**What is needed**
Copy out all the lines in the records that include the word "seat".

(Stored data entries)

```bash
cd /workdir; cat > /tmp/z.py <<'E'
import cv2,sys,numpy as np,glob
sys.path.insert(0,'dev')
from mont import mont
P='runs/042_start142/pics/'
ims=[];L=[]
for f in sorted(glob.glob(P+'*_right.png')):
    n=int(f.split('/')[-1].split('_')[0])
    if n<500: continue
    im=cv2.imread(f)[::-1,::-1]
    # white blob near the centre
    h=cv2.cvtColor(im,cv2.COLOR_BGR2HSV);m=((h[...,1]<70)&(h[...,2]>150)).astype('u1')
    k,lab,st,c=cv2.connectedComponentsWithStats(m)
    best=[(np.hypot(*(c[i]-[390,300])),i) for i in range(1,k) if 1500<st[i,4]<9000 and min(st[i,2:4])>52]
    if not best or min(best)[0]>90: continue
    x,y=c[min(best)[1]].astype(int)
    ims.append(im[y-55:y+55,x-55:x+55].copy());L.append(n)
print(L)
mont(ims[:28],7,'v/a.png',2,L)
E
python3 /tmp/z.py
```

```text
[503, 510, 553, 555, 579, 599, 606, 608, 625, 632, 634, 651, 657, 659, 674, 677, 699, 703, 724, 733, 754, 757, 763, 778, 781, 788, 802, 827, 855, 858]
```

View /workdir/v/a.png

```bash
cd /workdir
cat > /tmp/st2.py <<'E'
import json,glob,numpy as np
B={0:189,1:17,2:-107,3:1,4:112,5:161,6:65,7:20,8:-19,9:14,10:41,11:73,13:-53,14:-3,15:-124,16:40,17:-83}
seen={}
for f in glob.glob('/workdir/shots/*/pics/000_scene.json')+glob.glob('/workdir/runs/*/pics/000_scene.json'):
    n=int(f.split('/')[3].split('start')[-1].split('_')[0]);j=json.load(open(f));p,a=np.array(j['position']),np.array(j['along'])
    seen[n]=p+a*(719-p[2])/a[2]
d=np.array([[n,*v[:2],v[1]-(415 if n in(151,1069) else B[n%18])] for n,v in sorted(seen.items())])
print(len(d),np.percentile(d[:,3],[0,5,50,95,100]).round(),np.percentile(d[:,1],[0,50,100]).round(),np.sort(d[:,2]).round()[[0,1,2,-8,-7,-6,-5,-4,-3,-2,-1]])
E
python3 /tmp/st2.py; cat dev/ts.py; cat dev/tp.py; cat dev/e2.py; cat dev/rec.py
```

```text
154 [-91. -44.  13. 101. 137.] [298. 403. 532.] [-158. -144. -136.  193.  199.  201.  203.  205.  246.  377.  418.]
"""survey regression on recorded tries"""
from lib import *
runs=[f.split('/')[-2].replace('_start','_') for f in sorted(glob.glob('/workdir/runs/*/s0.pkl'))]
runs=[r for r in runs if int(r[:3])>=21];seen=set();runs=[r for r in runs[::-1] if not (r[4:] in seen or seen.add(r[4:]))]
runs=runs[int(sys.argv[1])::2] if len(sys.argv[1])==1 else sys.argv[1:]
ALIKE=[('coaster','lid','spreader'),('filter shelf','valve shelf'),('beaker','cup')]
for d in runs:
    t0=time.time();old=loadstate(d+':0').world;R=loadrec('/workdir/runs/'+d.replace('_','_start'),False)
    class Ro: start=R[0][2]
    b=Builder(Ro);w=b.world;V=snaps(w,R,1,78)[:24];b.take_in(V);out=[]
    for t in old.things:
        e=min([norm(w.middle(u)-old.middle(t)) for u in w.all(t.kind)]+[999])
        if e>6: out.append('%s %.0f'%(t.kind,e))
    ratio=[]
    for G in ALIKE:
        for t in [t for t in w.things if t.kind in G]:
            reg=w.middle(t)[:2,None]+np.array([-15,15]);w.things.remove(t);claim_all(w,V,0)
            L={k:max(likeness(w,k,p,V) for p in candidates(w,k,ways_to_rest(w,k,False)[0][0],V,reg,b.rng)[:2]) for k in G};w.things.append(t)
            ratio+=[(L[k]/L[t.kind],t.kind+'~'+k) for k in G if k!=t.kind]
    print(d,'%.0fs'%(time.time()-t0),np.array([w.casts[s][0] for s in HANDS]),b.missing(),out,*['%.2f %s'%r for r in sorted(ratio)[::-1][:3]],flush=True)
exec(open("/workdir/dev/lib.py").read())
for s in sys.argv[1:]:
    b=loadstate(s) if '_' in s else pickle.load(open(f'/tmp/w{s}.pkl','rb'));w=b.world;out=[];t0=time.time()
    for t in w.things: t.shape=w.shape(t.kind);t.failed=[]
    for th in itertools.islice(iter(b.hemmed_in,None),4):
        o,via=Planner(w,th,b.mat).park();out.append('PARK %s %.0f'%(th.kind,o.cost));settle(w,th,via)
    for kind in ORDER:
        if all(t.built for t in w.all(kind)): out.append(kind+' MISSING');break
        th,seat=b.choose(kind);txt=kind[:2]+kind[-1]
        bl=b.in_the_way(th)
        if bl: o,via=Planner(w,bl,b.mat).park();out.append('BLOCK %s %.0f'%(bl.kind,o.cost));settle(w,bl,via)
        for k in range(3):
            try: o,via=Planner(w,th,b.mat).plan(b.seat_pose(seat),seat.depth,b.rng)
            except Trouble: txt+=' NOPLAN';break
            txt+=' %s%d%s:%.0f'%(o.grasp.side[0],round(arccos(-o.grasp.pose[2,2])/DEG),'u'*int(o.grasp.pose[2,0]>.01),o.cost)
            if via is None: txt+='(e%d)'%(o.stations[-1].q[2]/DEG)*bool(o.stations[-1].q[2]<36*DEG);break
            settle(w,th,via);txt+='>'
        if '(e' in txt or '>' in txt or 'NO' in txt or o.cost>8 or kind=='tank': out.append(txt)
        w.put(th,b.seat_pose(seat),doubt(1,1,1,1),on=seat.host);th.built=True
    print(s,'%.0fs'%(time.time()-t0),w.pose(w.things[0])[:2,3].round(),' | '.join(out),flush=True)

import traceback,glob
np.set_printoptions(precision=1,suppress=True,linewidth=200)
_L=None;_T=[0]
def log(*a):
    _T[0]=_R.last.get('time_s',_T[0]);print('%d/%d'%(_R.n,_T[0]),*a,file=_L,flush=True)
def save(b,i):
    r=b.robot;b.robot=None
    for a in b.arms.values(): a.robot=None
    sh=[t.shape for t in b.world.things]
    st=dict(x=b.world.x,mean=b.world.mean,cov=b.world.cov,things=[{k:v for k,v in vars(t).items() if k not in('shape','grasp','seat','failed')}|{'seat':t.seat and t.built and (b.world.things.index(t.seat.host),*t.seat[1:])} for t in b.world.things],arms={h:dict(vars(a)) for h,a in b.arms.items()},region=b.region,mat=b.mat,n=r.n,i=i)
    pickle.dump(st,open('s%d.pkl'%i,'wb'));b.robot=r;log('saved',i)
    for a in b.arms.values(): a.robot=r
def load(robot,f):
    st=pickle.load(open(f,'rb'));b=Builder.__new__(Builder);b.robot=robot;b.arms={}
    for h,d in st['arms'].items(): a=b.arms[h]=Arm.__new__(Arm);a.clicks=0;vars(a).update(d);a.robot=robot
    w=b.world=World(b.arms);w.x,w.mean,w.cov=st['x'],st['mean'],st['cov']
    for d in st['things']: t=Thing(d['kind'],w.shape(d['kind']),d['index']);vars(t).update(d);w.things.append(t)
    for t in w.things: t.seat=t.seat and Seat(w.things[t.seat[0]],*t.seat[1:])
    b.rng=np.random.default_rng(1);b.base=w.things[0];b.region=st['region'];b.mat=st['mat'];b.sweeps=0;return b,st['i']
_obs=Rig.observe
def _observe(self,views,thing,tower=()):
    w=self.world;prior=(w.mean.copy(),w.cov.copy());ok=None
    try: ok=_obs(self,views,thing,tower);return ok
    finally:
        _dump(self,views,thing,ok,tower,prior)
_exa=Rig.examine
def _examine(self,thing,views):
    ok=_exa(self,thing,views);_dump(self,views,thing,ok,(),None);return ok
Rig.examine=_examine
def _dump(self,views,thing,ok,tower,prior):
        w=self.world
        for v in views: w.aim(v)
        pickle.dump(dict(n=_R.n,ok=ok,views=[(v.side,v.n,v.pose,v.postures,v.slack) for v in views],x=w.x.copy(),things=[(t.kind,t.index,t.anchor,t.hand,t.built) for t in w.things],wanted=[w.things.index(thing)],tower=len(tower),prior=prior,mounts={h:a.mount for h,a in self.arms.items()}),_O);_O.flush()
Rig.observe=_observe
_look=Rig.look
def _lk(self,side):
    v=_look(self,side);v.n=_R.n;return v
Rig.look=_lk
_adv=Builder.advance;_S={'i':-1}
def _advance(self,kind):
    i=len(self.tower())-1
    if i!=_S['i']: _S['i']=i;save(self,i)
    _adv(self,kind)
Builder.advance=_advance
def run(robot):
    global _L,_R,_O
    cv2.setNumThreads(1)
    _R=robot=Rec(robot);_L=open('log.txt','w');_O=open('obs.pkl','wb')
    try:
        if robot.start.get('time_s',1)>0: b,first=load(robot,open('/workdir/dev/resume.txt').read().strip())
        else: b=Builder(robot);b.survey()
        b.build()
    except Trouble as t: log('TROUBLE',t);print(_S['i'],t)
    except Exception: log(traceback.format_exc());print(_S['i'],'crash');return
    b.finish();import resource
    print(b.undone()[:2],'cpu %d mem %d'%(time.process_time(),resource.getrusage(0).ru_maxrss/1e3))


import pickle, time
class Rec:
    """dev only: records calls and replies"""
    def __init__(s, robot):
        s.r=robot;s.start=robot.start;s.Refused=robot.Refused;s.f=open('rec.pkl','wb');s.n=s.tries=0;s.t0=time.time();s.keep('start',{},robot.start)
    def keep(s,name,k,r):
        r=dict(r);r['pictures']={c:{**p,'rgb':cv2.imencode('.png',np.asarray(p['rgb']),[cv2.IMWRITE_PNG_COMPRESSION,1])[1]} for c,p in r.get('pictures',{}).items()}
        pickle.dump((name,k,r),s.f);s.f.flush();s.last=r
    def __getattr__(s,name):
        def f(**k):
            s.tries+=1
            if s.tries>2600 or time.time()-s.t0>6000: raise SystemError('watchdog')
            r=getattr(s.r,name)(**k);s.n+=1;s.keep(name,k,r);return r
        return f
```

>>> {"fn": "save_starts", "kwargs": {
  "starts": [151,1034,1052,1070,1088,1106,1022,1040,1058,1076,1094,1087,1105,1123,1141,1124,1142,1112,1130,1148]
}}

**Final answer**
        th,seat=b.choose(kind);txt=kind[:2]+kind[-1]
            try: o,via=Planner(w,th,b.mat).plan(b.seat_pose(seat),seat.depth,b.rng)
        w.put(th,b.seat_pose(seat),doubt(1,1,1,1),on=seat.host);th.built=True
    st=dict(x=b.world.x,mean=b.world.mean,cov=b.world.cov,things=[{k:v for k,v in vars(t).items() if k not in('shape','grasp','seat','failed')}|{'seat':t.seat and t.built and (b.world.things.index(t.seat.host),*t.seat[1:])} for t in b.world.things],arms={h:dict(vars(a)) for h,a in b.arms.items()},region=b.region,mat=b.mat,n=r.n,i=i)
    for t in w.things: t.seat=t.seat and Seat(w.things[t.seat[0]],*t.seat[1:])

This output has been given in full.